As they prepare for the release of their highly anticipated new album, New Heaven, Inter Arma have released the album’s third single “Desolation’s Harp.” A transmission from an abyss of mental illness, the song showcases the push-and-pull between finesse and force that’s the album’s hallmark. Guitarist Trey Dalton comments, “‘Desolation’s Harp’ is basically our take on a straightforward ‘metal’ song, something very riff forward. We wanted to write something that felt like us but compact and edited without sacrificing the nuance or complexity. It has a lot of the hallmarks of us – slow riff over blast beat, discordance, and harmony guitars— but in a more concise final form. I’m stoked on our flirtation with brevity, and we hope you are too.”
Set for release Friday, April 26 on Relapse Records, New Heaven is a compelling testament to perseverance, top to bottom. Its thicket of ever-dense layers of doom, death, and black metal occasionally let bits of light slip in, fleeting reminders to keep going amid the tumult. The record marks a sharp turn for Inter Arma, showcasing some of the most extreme and angular songwriting the band has ever laid bare. Known for their cinematic take on sludgy, extremely cavernous and borderline psychedelic Metal, the Richmond band broadens their dynamics by seesawing between piledriving momentum and swirling oblivion. New Heaven crushes and conquers, and illustrates what Inter Arma can truly be.
Though New Heaven is indeed another triumph for the band, it is not a triumphant album, meant to offer some glib or naïve assurance that everything will be fine.
They call it the ‘Inter Arma Curse’: for nearly two decades, the band has emerged as one of the most inspired and fearless acts in or around American metal. They’ve also endured an endless parade of complications, hurdles, and slights: visa problems in Russia, stolen passports in Europe, unexpected member turmoil in their ranks, accidents and near death experiences, and a pervasive paradoxical sense that they have either been too metal or not metal enough. It’s been forever Sisyphean, except that Inter Arma has sporadically crested the hill to make a series of visionary albums.
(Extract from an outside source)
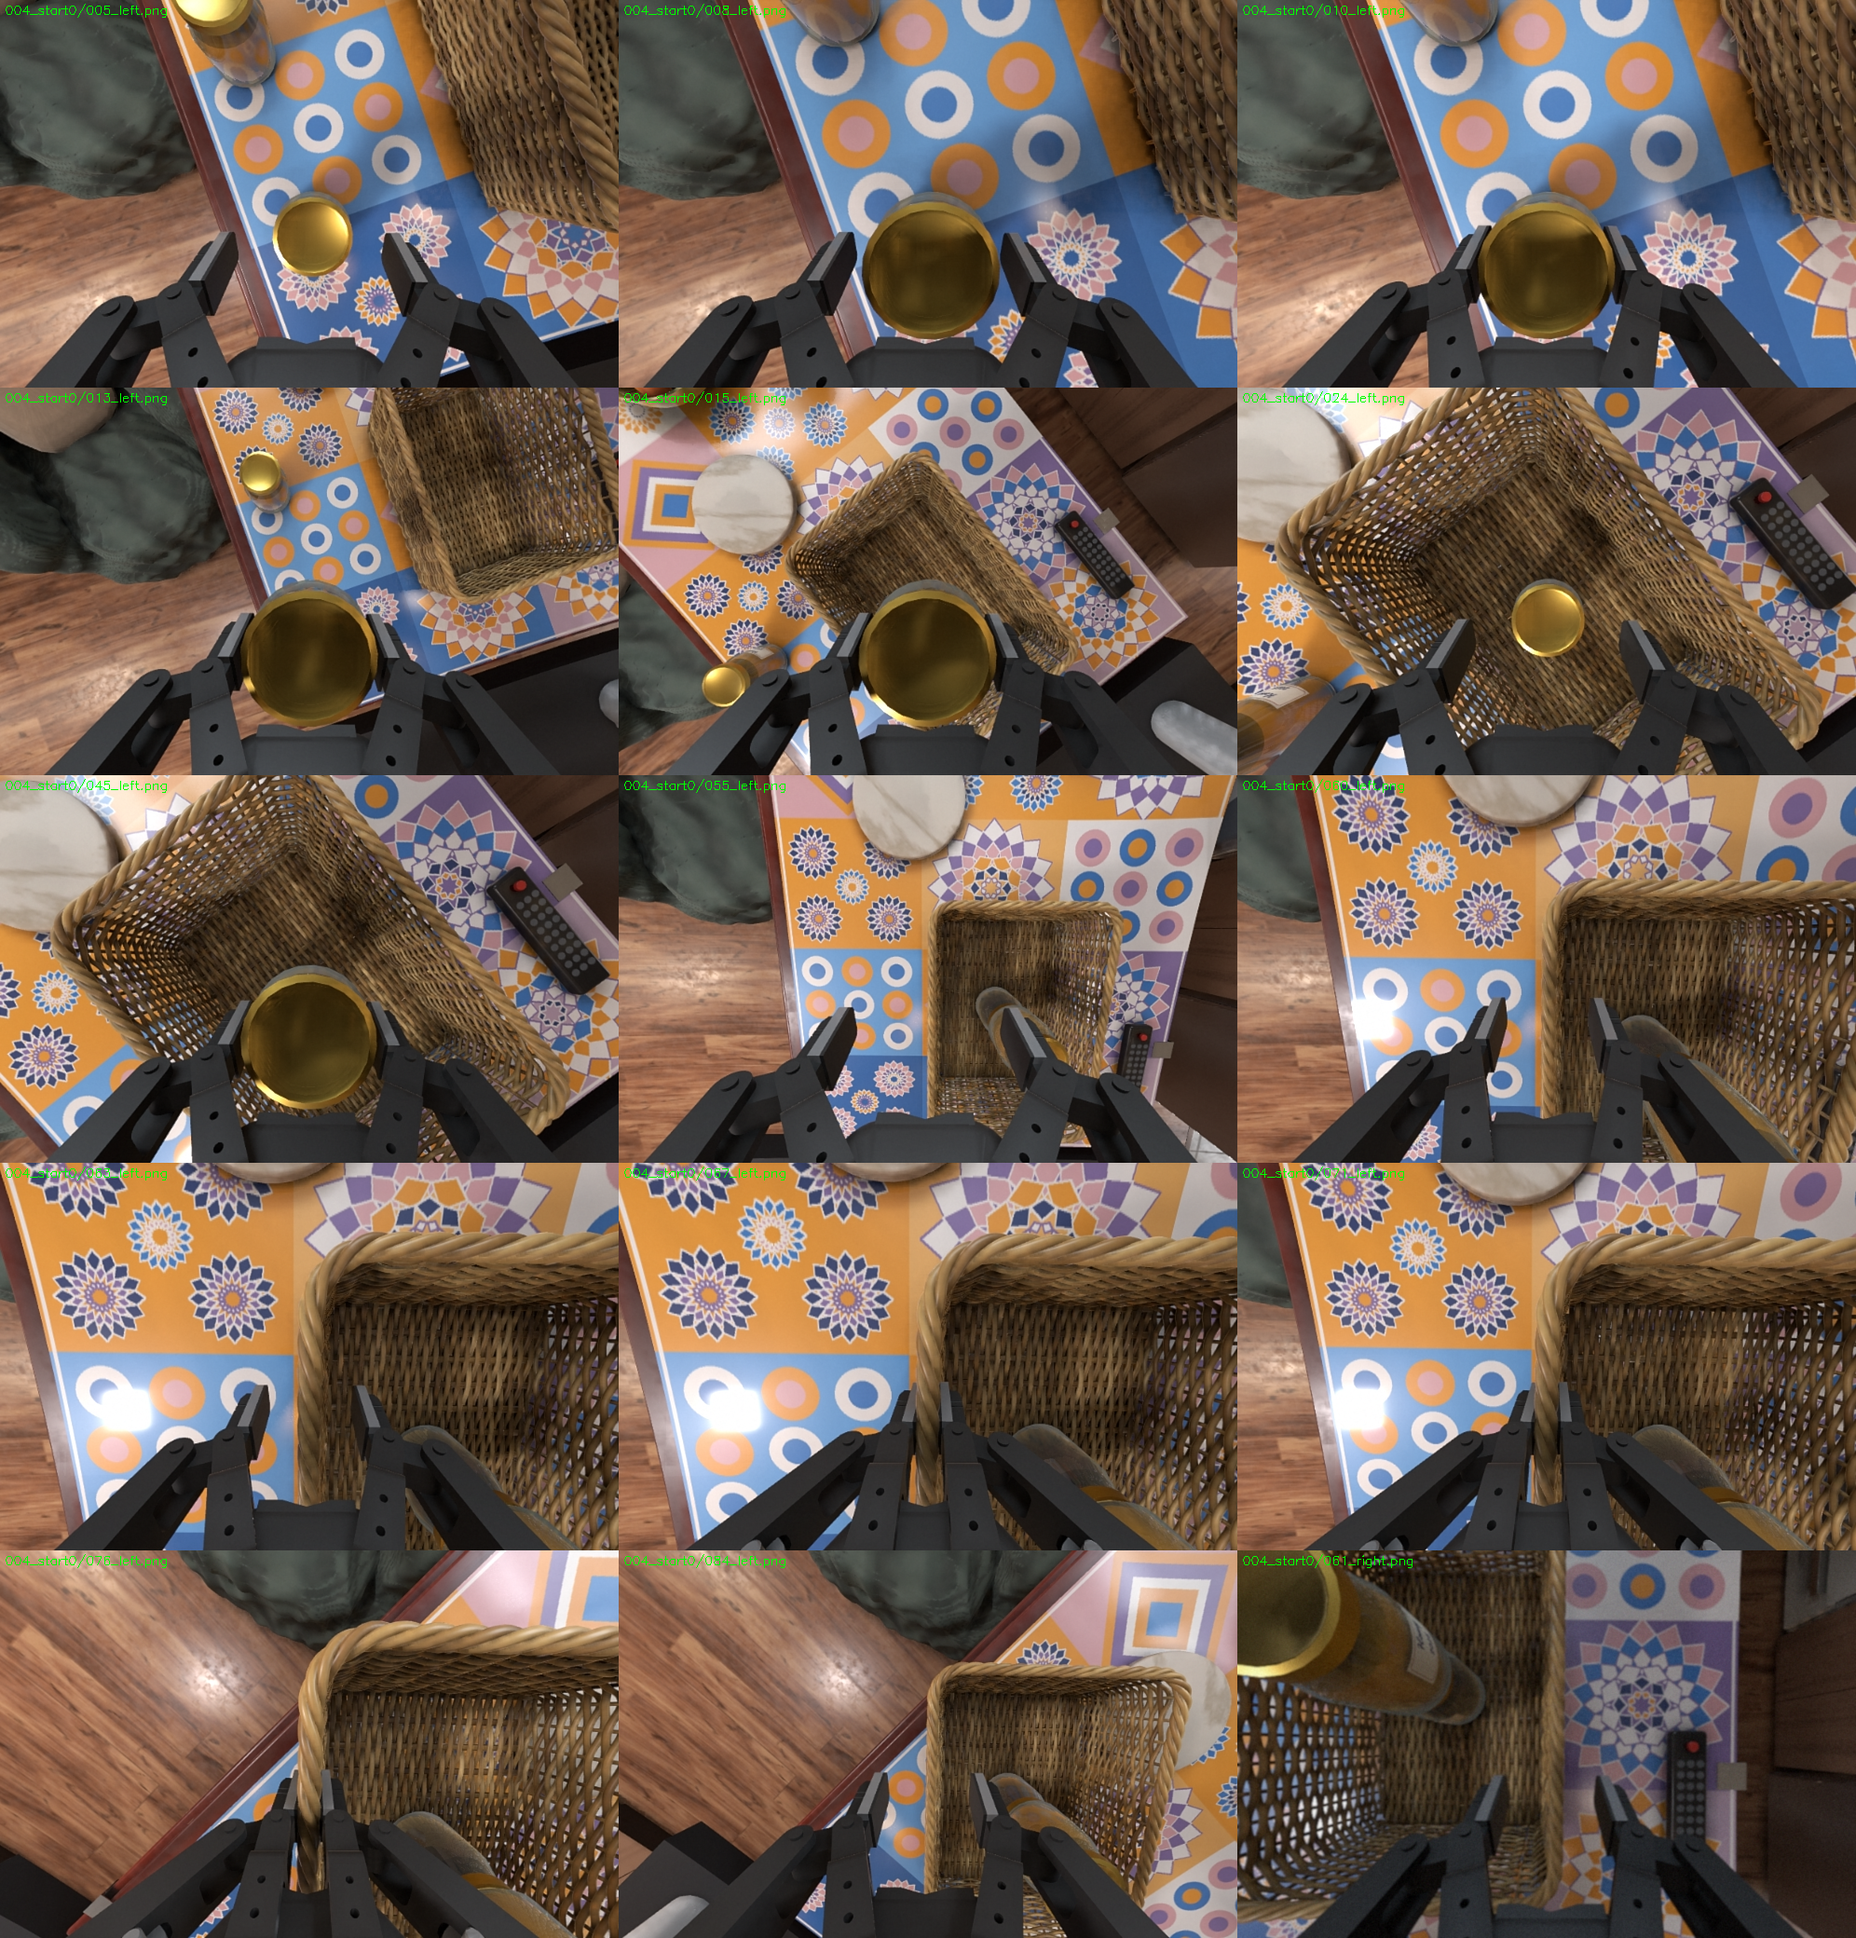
As New Heaven started to take shape, the curse roared to life. Worldwide pandemic that squashed tours and writing sessions aside, Inter Arma churned through four bassists before finding salvation in Joel Moore, a guitar-and-engineering whiz who had never before played bass in a band. With the addition of Moore, drummer T.J. Childers admits that New Heaven features some of the kind of music Inter Arma could have never executed. Listen for the uncanny keyboards wedged between Paparo and the band, for the ways Steven Russell and Trey Dalton coil and collide with Moore, for Childers’ way of slipping some Southern soul into what borders on truly brutal prog. Paparo’s keen and empathetic lyrics explore arduous facets of the human experience, from innocent victims of war, to addiction, and social apathy. New Heaven is a record about enduring brambles and curses and lasting long enough to make something profound, honest, and even affirming about it all every now and again…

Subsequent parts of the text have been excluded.